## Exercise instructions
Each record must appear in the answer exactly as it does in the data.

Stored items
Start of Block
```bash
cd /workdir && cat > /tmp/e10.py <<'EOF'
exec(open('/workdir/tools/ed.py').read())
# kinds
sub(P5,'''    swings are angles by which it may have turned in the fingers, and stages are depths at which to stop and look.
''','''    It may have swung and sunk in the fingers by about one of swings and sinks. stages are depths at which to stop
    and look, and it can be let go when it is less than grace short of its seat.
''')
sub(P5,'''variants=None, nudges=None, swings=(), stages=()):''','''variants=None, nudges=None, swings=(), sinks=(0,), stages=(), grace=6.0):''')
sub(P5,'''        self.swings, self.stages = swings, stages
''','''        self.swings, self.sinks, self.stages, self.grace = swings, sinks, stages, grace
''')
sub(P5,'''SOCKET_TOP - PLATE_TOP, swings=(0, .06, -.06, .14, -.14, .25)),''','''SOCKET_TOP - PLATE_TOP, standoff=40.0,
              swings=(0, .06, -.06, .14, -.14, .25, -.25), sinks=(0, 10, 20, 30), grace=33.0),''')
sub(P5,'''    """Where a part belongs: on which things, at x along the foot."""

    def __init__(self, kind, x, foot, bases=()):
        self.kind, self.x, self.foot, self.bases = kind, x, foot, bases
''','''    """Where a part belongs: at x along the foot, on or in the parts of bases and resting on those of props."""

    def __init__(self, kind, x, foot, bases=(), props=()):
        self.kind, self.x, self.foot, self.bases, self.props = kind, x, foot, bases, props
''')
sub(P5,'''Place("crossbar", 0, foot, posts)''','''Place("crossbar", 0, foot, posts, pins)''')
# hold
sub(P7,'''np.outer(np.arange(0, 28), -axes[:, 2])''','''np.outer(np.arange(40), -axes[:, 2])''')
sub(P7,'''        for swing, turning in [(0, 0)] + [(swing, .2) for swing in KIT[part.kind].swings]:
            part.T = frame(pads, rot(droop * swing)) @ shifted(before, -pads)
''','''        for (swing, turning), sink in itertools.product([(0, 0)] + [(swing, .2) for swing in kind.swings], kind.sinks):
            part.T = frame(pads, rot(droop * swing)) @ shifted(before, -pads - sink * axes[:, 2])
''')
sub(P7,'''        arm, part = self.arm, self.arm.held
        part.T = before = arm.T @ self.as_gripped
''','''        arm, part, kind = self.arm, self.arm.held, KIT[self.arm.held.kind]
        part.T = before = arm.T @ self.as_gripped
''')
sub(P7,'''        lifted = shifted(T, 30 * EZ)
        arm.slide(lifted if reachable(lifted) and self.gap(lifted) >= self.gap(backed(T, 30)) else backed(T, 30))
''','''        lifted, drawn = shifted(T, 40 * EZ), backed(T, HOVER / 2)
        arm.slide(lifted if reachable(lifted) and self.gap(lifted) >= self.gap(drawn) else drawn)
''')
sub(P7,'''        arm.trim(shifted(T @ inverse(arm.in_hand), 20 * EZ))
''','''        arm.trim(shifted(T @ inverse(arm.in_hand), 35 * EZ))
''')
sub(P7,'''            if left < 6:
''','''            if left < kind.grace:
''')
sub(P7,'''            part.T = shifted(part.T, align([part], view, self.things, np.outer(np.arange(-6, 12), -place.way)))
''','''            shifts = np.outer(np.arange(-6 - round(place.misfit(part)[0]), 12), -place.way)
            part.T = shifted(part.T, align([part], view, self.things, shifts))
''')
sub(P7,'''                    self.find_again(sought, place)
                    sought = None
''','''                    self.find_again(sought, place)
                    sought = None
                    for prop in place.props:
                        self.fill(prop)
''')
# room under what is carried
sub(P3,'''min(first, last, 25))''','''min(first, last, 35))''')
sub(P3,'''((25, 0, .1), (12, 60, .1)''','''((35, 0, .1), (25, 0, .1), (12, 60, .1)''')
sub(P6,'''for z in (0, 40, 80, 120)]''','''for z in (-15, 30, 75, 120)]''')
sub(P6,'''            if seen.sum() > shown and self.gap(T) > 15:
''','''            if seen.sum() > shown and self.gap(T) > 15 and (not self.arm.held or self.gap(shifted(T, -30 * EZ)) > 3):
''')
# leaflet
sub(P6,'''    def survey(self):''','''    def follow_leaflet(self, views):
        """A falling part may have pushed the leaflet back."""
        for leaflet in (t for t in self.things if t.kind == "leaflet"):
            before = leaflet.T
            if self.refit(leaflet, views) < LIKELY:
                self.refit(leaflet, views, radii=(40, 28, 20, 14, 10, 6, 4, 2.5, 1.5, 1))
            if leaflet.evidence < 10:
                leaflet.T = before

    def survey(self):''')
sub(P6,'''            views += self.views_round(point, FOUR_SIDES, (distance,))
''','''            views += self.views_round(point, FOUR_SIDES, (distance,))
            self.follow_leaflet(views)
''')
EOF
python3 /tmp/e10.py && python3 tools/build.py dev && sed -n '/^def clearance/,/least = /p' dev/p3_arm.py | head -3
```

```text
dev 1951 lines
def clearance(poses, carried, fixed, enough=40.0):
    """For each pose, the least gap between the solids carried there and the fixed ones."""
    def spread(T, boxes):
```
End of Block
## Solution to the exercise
```bash
cd /workdir && cat > /tmp/e10.py <<'EOF'
exec(open('/workdir/tools/ed.py').read())
# kinds
sub(P5,'''    swings are angles by which it may have turned in the fingers, and stages are depths at which to stop and look.
''','''    It may have swung and sunk in the fingers by about one of swings and sinks. stages are depths at which to stop
    and look, and it can be let go when it is less than grace short of its seat.
''')
sub(P5,'''variants=None, nudges=None, swings=(), stages=()):''','''variants=None, nudges=None, swings=(), sinks=(0,), stages=(), grace=6.0):''')
sub(P5,'''        self.swings, self.stages = swings, stages
''','''        self.swings, self.sinks, self.stages, self.grace = swings, sinks, stages, grace
''')
sub(P5,'''SOCKET_TOP - PLATE_TOP, swings=(0, .06, -.06, .14, -.14, .25)),''','''SOCKET_TOP - PLATE_TOP, standoff=40.0,
              swings=(0, .06, -.06, .14, -.14, .25, -.25), sinks=(0, 10, 20, 30), grace=33.0),''')
sub(P5,'''    """Where a part belongs: on which things, at x along the foot."""

    def __init__(self, kind, x, foot, bases=()):
        self.kind, self.x, self.foot, self.bases = kind, x, foot, bases
''','''    """Where a part belongs: at x along the foot, on or in the parts of bases and resting on those of props."""

    def __init__(self, kind, x, foot, bases=(), props=()):
        self.kind, self.x, self.foot, self.bases, self.props = kind, x, foot, bases, props
''')
sub(P5,'''Place("crossbar", 0, foot, posts)''','''Place("crossbar", 0, foot, posts, pins)''')
# hold
sub(P7,'''np.outer(np.arange(0, 28), -axes[:, 2])''','''np.outer(np.arange(40), -axes[:, 2])''')
sub(P7,'''        for swing, turning in [(0, 0)] + [(swing, .2) for swing in KIT[part.kind].swings]:
            part.T = frame(pads, rot(droop * swing)) @ shifted(before, -pads)
''','''        for (swing, turning), sink in itertools.product([(0, 0)] + [(swing, .2) for swing in kind.swings], kind.sinks):
            part.T = frame(pads, rot(droop * swing)) @ shifted(before, -pads - sink * axes[:, 2])
''')
sub(P7,'''        arm, part = self.arm, self.arm.held
        part.T = before = arm.T @ self.as_gripped
''','''        arm, part, kind = self.arm, self.arm.held, KIT[self.arm.held.kind]
        part.T = before = arm.T @ self.as_gripped
''')
sub(P7,'''        lifted = shifted(T, 30 * EZ)
        arm.slide(lifted if reachable(lifted) and self.gap(lifted) >= self.gap(backed(T, 30)) else backed(T, 30))
''','''        lifted, drawn = shifted(T, 40 * EZ), backed(T, HOVER / 2)
        arm.slide(lifted if reachable(lifted) and self.gap(lifted) >= self.gap(drawn) else drawn)
''')
sub(P7,'''        arm.trim(shifted(T @ inverse(arm.in_hand), 20 * EZ))
''','''        arm.trim(shifted(T @ inverse(arm.in_hand), 35 * EZ))
''')
sub(P7,'''            if left < 6:
''','''            if left < kind.grace:
''')
sub(P7,'''            part.T = shifted(part.T, align([part], view, self.things, np.outer(np.arange(-6, 12), -place.way)))
''','''            shifts = np.outer(np.arange(-6 - round(place.misfit(part)[0]), 12), -place.way)
            part.T = shifted(part.T, align([part], view, self.things, shifts))
''')
sub(P7,'''                    self.find_again(sought, place)
                    sought = None
''','''                    self.find_again(sought, place)
                    sought = None
                    for prop in place.props:
                        self.fill(prop)
''')
# room under what is carried
sub(P3,'''min(first, last, 25))''','''min(first, last, 35))''')
sub(P3,'''((25, 0, .1), (12, 60, .1)''','''((35, 0, .1), (25, 0, .1), (12, 60, .1)''')
sub(P6,'''for z in (0, 40, 80, 120)]''','''for z in (-15, 30, 75, 120)]''')
sub(P6,'''            if seen.sum() > shown and self.gap(T) > 15:
''','''            if seen.sum() > shown and self.gap(T) > 15 and (not self.arm.held or self.gap(shifted(T, -30 * EZ)) > 3):
''')
# leaflet
sub(P6,'''    def survey(self):''','''    def follow_leaflet(self, views):
        """A falling part may have pushed the leaflet back."""
        for leaflet in (t for t in self.things if t.kind == "leaflet"):
            before = leaflet.T
            if self.refit(leaflet, views) < LIKELY:
                self.refit(leaflet, views, radii=(40, 28, 20, 14, 10, 6, 4, 2.5, 1.5, 1))
            if leaflet.evidence < 10:
                leaflet.T = before

    def survey(self):''')
sub(P6,'''            views += self.views_round(point, FOUR_SIDES, (distance,))
''','''            views += self.views_round(point, FOUR_SIDES, (distance,))
            self.follow_leaflet(views)
''')
EOF
python3 /tmp/e10.py && python3 tools/build.py dev && sed -n '/^def clearance/,/least = /p' dev/p3_arm.py | head -3
```

```text
dev 1951 lines
def clearance(poses, carried, fixed, enough=40.0):
    """For each pose, the least gap between the solids carried there and the fixed ones."""
    def spread(T, boxes):
```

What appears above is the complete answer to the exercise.